Thursday, November 10, 2011

Morning roundup: Occupy Oakland makes unusual deposit, Sweden's bank regulations a model

Here's a look at what's news in banking and finance this morning:

  • Days after picketing and breaking windows at a Wells Fargo bank, Occupy Oakland protestors deposited $20,000 in ... Wells Fargo. The San Jose Mercury News has the details.

  • Bank of America has dropped plans for a program that would allow debit card customers to decide to proceed with a transaction that would put their account in the red and pay a $35 fee, the Boston Globe reports. Without specifically opting in, the transaction would be denied.

  • Goldman Sachs and Morgan Stanley are considering accounting changes that could dramatically impact their financial statements, the Wall Street Journal reports.

  • Foreclosure activity was the highest in seven months, the AP reports.

  • Sweden's treatment of banks should be a model for the world, Bloomberg says.

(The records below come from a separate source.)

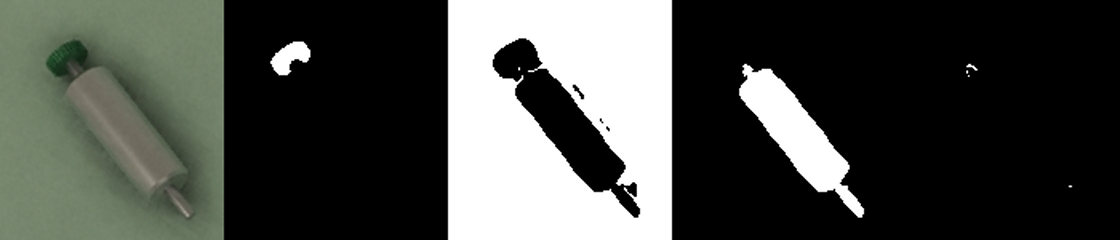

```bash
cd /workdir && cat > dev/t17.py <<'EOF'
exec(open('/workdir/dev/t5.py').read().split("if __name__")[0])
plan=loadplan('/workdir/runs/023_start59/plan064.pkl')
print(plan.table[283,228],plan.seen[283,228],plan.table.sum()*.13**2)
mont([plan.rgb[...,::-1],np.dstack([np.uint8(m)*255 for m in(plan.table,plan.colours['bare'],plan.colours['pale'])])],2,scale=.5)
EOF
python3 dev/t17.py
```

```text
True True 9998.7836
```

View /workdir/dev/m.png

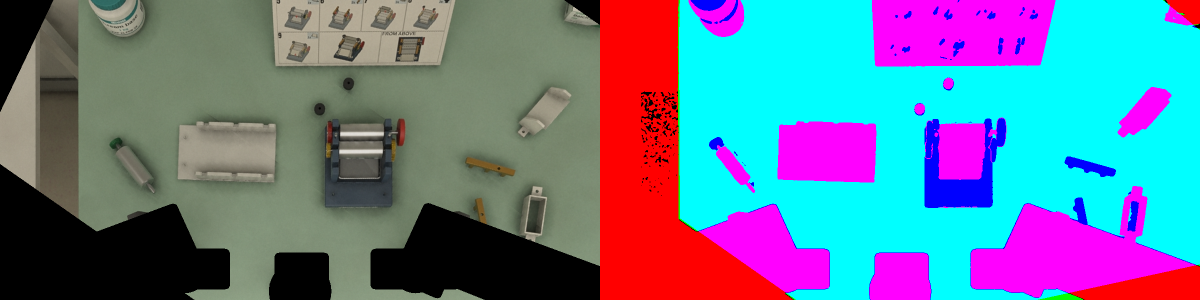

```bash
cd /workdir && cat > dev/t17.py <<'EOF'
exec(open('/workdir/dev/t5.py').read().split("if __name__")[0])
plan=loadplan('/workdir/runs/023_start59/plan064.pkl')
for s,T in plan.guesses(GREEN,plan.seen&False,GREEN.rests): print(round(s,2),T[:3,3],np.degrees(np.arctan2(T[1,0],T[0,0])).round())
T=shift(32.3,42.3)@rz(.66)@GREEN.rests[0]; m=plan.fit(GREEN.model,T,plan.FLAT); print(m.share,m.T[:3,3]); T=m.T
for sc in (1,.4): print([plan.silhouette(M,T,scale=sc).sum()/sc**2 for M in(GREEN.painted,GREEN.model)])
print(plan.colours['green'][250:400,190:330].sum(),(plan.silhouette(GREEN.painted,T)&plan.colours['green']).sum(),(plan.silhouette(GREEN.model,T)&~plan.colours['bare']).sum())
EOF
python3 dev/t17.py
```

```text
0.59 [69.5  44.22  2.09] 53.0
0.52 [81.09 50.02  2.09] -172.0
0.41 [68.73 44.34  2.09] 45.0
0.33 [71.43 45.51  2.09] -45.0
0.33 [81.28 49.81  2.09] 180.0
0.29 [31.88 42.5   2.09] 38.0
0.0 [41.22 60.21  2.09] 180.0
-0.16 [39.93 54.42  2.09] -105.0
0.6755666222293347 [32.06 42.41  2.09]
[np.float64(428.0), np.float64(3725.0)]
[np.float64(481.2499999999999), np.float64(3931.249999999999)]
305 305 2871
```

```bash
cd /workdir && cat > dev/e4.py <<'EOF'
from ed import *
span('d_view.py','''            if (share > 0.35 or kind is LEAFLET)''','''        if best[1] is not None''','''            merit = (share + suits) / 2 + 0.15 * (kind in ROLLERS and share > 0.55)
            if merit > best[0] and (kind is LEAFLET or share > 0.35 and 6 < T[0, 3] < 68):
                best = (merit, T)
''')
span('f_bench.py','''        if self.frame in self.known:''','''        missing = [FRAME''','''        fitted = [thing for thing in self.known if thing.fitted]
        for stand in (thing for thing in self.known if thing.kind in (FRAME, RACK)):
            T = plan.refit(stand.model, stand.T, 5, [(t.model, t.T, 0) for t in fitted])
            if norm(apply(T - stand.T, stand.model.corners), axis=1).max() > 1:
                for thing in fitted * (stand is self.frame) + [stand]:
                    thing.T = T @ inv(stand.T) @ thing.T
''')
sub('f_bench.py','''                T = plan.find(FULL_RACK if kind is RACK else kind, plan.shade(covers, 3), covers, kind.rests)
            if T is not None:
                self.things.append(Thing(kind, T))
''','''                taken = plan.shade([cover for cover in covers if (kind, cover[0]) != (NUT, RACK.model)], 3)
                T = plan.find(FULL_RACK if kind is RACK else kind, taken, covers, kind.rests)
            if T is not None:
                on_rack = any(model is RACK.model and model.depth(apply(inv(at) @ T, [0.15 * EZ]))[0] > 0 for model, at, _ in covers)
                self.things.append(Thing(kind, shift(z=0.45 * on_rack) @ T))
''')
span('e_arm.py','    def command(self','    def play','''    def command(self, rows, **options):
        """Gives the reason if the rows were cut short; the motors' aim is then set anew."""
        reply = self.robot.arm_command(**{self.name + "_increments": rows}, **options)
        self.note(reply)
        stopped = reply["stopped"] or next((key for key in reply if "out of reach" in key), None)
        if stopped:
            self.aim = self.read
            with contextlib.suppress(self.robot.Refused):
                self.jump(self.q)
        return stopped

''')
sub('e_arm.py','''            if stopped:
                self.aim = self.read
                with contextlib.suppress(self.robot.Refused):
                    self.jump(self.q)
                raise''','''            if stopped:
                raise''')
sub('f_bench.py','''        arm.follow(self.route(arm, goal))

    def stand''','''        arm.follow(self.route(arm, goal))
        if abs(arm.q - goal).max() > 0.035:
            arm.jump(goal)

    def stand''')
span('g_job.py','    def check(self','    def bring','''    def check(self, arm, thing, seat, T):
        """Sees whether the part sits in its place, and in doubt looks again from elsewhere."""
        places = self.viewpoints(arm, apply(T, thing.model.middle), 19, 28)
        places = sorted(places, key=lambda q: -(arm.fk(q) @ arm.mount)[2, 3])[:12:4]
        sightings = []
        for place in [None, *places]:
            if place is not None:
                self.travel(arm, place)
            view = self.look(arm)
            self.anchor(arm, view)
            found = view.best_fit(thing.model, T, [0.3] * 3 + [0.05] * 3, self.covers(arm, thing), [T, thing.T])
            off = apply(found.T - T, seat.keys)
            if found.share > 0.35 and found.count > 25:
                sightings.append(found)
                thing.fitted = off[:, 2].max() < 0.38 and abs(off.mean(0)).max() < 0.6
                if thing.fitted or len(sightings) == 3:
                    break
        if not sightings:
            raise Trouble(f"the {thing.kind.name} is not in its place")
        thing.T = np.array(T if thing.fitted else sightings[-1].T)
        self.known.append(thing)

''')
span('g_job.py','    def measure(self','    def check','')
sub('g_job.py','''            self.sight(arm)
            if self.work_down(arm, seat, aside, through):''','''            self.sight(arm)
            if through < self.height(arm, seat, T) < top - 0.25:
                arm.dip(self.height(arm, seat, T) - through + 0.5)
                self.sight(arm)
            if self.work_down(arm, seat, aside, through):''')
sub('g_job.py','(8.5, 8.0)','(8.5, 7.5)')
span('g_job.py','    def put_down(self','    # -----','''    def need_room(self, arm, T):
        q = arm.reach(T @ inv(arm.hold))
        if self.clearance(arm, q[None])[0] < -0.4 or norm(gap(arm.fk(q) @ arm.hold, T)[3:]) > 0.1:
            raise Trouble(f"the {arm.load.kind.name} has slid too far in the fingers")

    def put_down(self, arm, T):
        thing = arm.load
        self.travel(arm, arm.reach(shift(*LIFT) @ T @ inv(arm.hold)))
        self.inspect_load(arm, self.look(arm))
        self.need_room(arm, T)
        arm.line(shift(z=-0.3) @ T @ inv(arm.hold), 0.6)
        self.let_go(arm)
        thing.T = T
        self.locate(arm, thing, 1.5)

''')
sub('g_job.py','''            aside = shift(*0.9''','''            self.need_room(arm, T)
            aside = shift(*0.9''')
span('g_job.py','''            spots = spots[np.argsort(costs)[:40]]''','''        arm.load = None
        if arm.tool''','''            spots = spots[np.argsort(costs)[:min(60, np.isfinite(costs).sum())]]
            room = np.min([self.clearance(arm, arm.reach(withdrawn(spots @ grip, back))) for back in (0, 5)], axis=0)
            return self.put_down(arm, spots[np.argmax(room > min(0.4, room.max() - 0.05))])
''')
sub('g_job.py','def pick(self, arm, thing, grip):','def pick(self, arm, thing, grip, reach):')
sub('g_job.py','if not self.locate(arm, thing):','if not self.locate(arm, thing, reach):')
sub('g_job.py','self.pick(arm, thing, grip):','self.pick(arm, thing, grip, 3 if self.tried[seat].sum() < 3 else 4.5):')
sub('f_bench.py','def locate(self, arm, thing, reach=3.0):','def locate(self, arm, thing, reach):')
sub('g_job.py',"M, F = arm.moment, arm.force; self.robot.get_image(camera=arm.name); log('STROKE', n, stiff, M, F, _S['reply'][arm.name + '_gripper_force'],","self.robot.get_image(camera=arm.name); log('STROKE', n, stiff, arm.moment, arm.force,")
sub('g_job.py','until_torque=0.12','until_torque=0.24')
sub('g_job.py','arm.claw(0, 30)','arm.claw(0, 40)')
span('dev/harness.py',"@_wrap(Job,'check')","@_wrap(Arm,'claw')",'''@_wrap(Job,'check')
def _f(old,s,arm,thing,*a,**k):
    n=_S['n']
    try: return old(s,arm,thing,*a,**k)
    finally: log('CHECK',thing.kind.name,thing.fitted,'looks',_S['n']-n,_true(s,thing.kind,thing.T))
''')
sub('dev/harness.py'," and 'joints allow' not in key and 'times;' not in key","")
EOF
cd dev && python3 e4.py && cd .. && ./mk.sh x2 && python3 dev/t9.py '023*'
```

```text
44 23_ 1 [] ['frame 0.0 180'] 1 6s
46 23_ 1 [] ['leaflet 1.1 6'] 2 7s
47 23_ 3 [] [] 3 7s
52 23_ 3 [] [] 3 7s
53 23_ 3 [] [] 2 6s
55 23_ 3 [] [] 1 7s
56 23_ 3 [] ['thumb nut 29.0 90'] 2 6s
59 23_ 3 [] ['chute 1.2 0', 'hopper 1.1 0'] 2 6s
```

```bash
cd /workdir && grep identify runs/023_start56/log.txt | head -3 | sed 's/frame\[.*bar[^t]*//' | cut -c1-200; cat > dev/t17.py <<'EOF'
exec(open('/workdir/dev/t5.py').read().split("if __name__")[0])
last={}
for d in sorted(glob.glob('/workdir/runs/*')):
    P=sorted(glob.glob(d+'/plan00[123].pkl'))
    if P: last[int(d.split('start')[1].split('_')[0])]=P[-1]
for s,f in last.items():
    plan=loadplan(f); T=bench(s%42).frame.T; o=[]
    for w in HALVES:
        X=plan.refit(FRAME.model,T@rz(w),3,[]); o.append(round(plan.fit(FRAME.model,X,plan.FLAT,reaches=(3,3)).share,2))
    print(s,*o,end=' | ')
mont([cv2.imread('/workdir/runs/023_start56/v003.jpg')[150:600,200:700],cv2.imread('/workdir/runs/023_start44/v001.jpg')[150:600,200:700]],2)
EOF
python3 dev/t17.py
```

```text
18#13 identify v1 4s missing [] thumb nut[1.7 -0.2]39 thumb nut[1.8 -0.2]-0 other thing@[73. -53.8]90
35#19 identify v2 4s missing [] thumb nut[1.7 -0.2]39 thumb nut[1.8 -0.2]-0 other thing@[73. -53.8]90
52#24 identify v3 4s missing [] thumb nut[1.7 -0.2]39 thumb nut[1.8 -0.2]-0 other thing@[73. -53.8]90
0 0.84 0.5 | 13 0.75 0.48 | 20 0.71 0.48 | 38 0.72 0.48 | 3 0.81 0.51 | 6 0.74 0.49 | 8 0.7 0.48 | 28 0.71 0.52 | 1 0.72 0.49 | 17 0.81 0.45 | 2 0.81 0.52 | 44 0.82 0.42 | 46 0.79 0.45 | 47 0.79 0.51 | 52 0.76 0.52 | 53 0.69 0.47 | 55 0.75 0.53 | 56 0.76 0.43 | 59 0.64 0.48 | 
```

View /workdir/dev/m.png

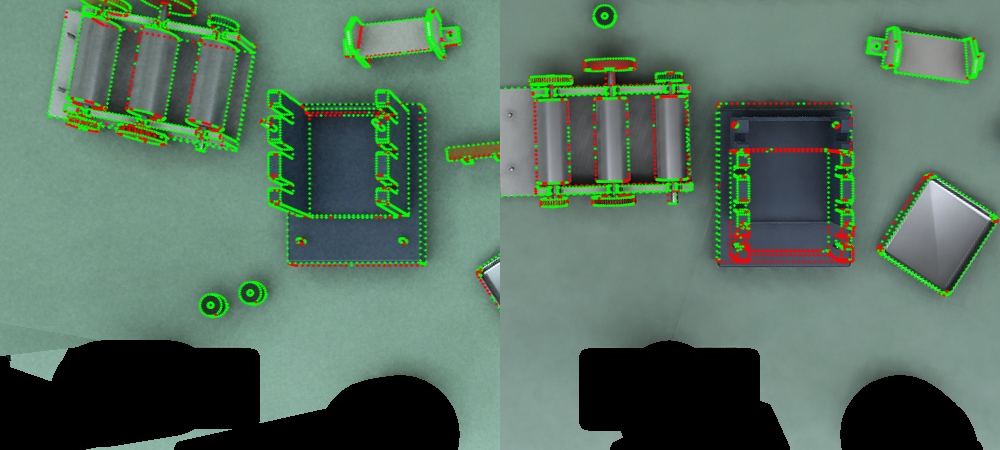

Take a look at that last story from Bloomberg and tell us what you think. Are stricter standards and tighter regulation the answer for banks?


Anonymous said...



It is written that money is the root of all evil. Thats not really true. The love of money is the true cause. Greed and selfishness permeate our society and the banking system is no different. Decisions are made to temporarily increase the wealth of the corporation (or the individual if you are Mitt Romney) instead of whats best for the long-term success of society as a whole. Regulation helps to strike a balance to help save man from his own greed and selfishness, which we are all subject to, Republican, Democrat, Independent, Christian, Muslim, Jew....all.